Nuclear magnetic resonance in small superconducting particles. I

Abstract

A theoretical treatment of the effects of superconducting fluctuations on nuclear spin-lattice relaxation in small particles given by šimánek, Imbro, and MacLaughlin is refined, taking into account the Zeeman energy and the pairbreaking effect introduced by a magnetic field dependence of impurity vertex corrections. The dimensions of the particle are supposed to be less than the coherence length and the penetration depth, but still large enough for electronic levels to have a continuous spectrum. In this paper, spin-orbit interactions are not considered, though they have a large effect on the role of the Zeeman energy. Calculations are valid in the dirty limit and at temperatures not necessarily close to the transition temperature of the bulk superconductor. The spin susceptibility and the nuclear spin-lattice relaxation time are calculated as functions of the particle size and the field.
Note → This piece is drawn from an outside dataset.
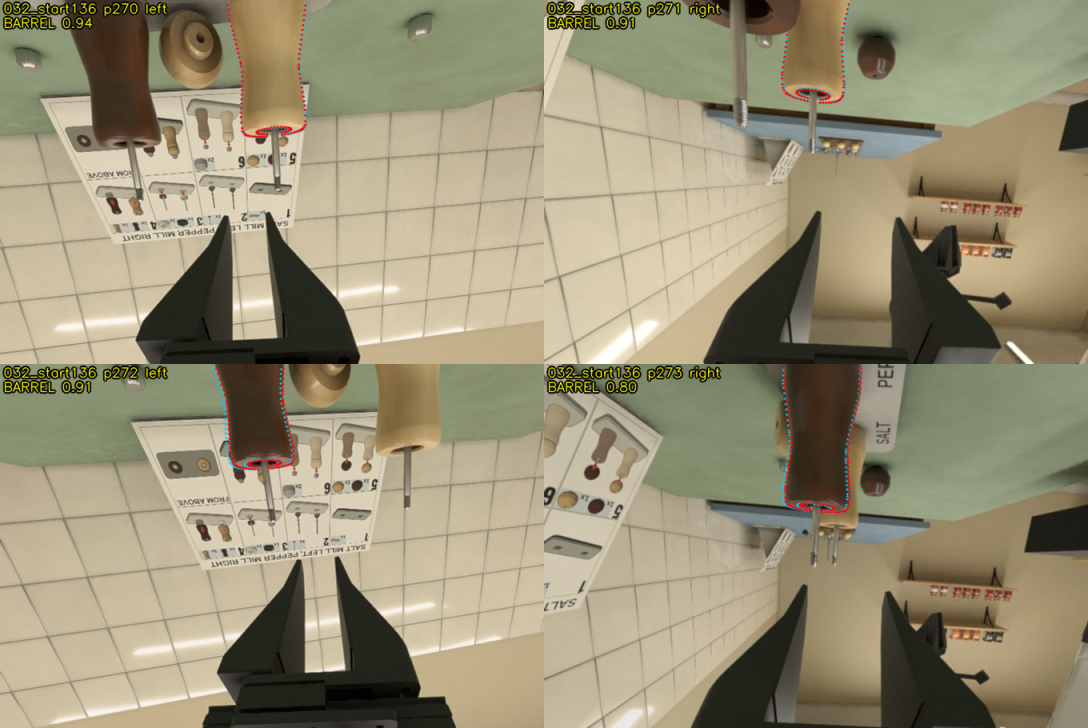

The former turns out to be in good agreement with the theoretical results by Mühlschlegel, Scalapino, and Denton, in which energy levels are considered to be discrete. It is shown that the Zeeman energy and the pair-breaking mechanism give opposite effects on the behavior of the relaxation time at low temperatures. Recent experiments have found a characteristic field dependence of the relaxation time, which is reproduced fairly well by the present calculations.